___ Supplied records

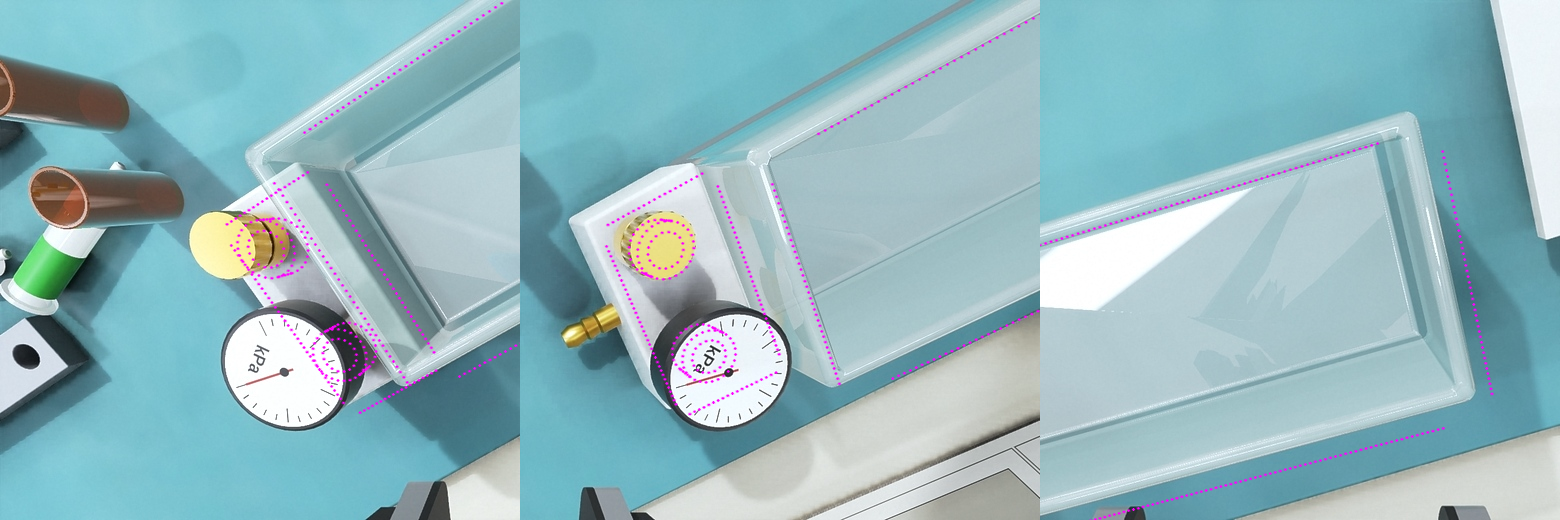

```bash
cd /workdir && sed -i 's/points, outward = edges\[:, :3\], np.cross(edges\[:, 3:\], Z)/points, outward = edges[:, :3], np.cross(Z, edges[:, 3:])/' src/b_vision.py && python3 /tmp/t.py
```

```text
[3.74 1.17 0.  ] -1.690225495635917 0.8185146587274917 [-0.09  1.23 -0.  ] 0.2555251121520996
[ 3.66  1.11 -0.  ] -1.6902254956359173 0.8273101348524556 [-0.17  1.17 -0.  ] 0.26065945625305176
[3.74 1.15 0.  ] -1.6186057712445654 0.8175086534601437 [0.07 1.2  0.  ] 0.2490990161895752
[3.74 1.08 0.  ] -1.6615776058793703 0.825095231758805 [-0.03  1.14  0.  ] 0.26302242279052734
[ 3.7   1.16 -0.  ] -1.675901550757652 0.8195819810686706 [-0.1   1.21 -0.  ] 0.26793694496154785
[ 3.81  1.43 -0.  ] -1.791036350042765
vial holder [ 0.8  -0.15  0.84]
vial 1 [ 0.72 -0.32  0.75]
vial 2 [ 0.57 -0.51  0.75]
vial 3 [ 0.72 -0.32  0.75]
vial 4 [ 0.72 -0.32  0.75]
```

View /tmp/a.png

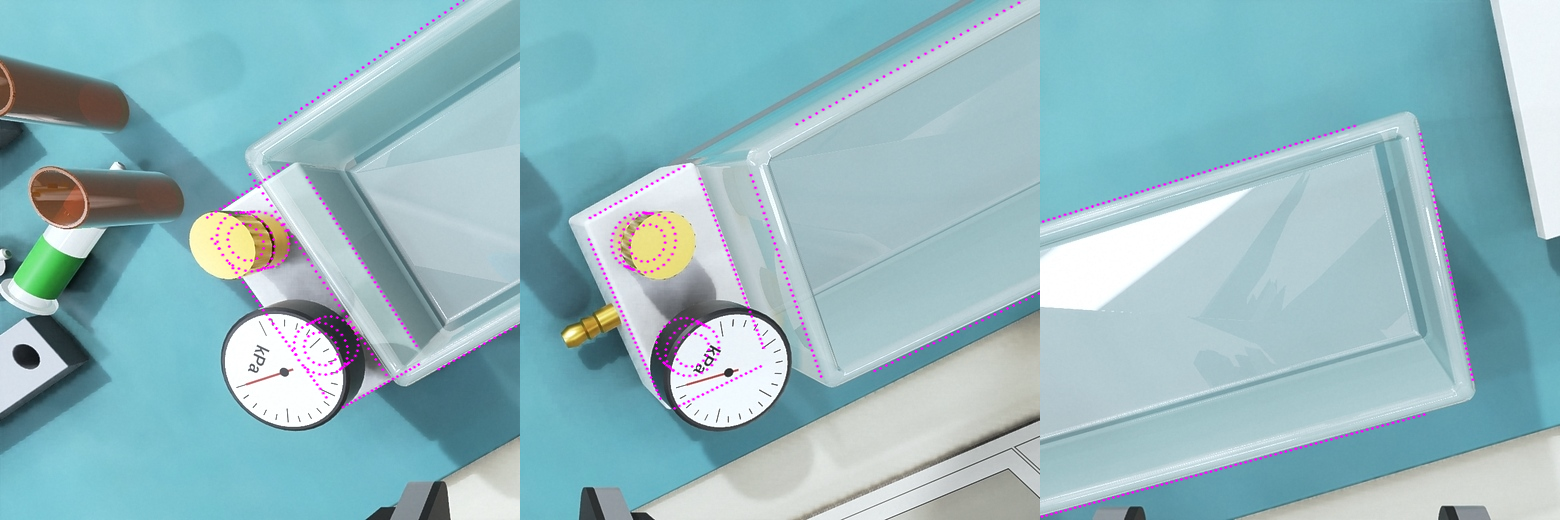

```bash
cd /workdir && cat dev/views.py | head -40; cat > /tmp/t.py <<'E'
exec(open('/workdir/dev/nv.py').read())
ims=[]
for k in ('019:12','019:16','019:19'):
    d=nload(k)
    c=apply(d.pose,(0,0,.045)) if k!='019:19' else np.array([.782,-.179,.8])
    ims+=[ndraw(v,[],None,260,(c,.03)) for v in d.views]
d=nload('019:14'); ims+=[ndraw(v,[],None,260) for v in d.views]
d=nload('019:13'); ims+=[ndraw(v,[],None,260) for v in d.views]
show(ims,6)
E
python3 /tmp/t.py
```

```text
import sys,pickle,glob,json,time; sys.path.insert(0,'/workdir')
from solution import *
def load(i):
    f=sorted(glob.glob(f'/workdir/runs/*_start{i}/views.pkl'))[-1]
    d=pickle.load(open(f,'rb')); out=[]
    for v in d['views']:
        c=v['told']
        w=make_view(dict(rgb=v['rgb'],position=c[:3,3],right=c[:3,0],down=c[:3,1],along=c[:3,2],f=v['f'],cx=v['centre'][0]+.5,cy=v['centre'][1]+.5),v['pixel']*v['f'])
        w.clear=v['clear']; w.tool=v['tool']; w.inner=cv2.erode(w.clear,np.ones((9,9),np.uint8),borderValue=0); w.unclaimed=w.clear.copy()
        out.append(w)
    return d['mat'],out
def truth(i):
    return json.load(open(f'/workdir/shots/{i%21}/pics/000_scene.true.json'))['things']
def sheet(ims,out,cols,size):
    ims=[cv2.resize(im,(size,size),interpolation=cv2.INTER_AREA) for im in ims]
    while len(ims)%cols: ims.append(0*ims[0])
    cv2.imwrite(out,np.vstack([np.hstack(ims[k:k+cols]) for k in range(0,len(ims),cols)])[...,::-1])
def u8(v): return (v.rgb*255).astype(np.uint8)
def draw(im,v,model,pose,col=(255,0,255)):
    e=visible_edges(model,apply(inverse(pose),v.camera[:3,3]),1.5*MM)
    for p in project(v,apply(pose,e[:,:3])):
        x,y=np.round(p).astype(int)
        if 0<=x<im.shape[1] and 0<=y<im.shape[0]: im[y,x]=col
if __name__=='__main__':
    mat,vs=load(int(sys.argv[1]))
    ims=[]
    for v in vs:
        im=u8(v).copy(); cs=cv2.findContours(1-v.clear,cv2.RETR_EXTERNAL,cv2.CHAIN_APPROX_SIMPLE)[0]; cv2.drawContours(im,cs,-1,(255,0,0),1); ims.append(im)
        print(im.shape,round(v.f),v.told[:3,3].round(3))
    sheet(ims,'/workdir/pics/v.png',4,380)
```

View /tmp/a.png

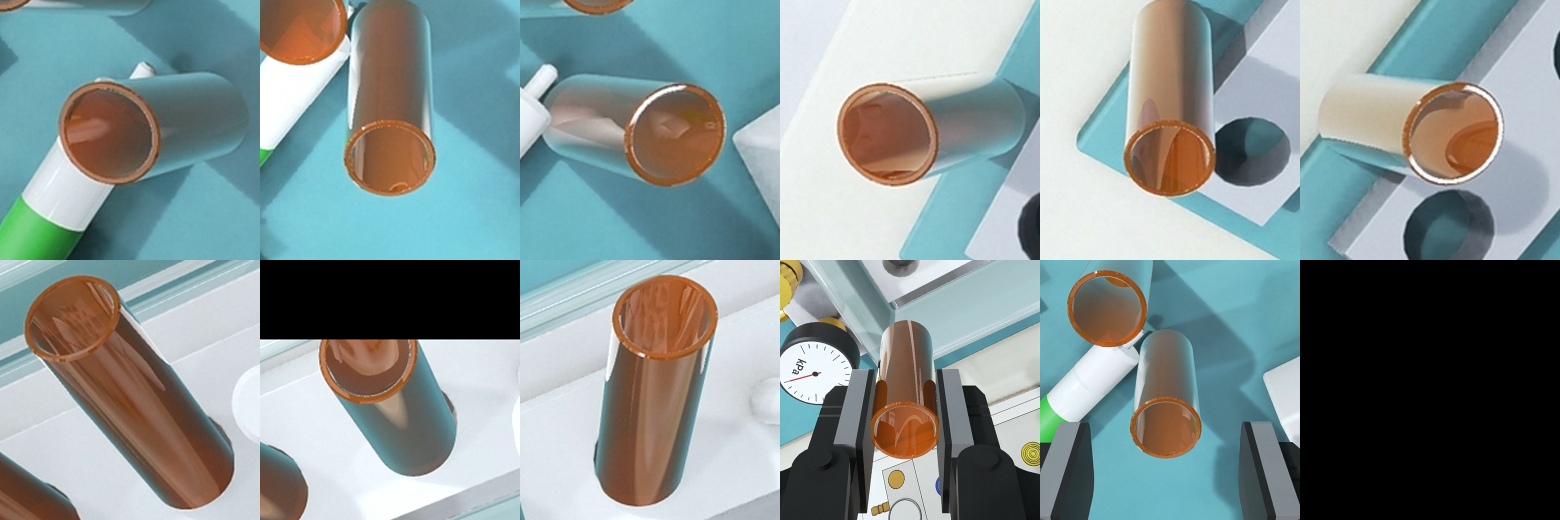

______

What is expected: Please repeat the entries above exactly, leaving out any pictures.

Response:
```bash
cd /workdir && sed -i 's/points, outward = edges\[:, :3\], np.cross(edges\[:, 3:\], Z)/points, outward = edges[:, :3], np.cross(Z, edges[:, 3:])/' src/b_vision.py && python3 /tmp/t.py
```

```text
[3.74 1.17 0.  ] -1.690225495635917 0.8185146587274917 [-0.09  1.23 -0.  ] 0.2555251121520996
[ 3.66  1.11 -0.  ] -1.6902254956359173 0.8273101348524556 [-0.17  1.17 -0.  ] 0.26065945625305176
[3.74 1.15 0.  ] -1.6186057712445654 0.8175086534601437 [0.07 1.2  0.  ] 0.2490990161895752
[3.74 1.08 0.  ] -1.6615776058793703 0.825095231758805 [-0.03  1.14  0.  ] 0.26302242279052734
[ 3.7   1.16 -0.  ] -1.675901550757652 0.8195819810686706 [-0.1   1.21 -0.  ] 0.26793694496154785
[ 3.81  1.43 -0.  ] -1.791036350042765
vial holder [ 0.8  -0.15  0.84]
vial 1 [ 0.72 -0.32  0.75]
vial 2 [ 0.57 -0.51  0.75]
vial 3 [ 0.72 -0.32  0.75]
vial 4 [ 0.72 -0.32  0.75]
```

View /tmp/a.png


```bash
cd /workdir && cat dev/views.py | head -40; cat > /tmp/t.py <<'E'
exec(open('/workdir/dev/nv.py').read())
ims=[]
for k in ('019:12','019:16','019:19'):
    d=nload(k)
    c=apply(d.pose,(0,0,.045)) if k!='019:19' else np.array([.782,-.179,.8])
    ims+=[ndraw(v,[],None,260,(c,.03)) for v in d.views]
d=nload('019:14'); ims+=[ndraw(v,[],None,260) for v in d.views]
d=nload('019:13'); ims+=[ndraw(v,[],None,260) for v in d.views]
show(ims,6)
E
python3 /tmp/t.py
```

```text
import sys,pickle,glob,json,time; sys.path.insert(0,'/workdir')
from solution import *
def load(i):
    f=sorted(glob.glob(f'/workdir/runs/*_start{i}/views.pkl'))[-1]
    d=pickle.load(open(f,'rb')); out=[]
    for v in d['views']:
        c=v['told']
        w=make_view(dict(rgb=v['rgb'],position=c[:3,3],right=c[:3,0],down=c[:3,1],along=c[:3,2],f=v['f'],cx=v['centre'][0]+.5,cy=v['centre'][1]+.5),v['pixel']*v['f'])
        w.clear=v['clear']; w.tool=v['tool']; w.inner=cv2.erode(w.clear,np.ones((9,9),np.uint8),borderValue=0); w.unclaimed=w.clear.copy()
        out.append(w)
    return d['mat'],out
def truth(i):
    return json.load(open(f'/workdir/shots/{i%21}/pics/000_scene.true.json'))['things']
def sheet(ims,out,cols,size):
    ims=[cv2.resize(im,(size,size),interpolation=cv2.INTER_AREA) for im in ims]
    while len(ims)%cols: ims.append(0*ims[0])
    cv2.imwrite(out,np.vstack([np.hstack(ims[k:k+cols]) for k in range(0,len(ims),cols)])[...,::-1])
def u8(v): return (v.rgb*255).astype(np.uint8)
def draw(im,v,model,pose,col=(255,0,255)):
    e=visible_edges(model,apply(inverse(pose),v.camera[:3,3]),1.5*MM)
    for p in project(v,apply(pose,e[:,:3])):
        x,y=np.round(p).astype(int)
        if 0<=x<im.shape[1] and 0<=y<im.shape[0]: im[y,x]=col
if __name__=='__main__':
    mat,vs=load(int(sys.argv[1]))
    ims=[]
    for v in vs:
        im=u8(v).copy(); cs=cv2.findContours(1-v.clear,cv2.RETR_EXTERNAL,cv2.CHAIN_APPROX_SIMPLE)[0]; cv2.drawContours(im,cs,-1,(255,0,0),1); ims.append(im)
        print(im.shape,round(v.f),v.told[:3,3].round(3))
    sheet(ims,'/workdir/pics/v.png',4,380)
```

View /tmp/a.png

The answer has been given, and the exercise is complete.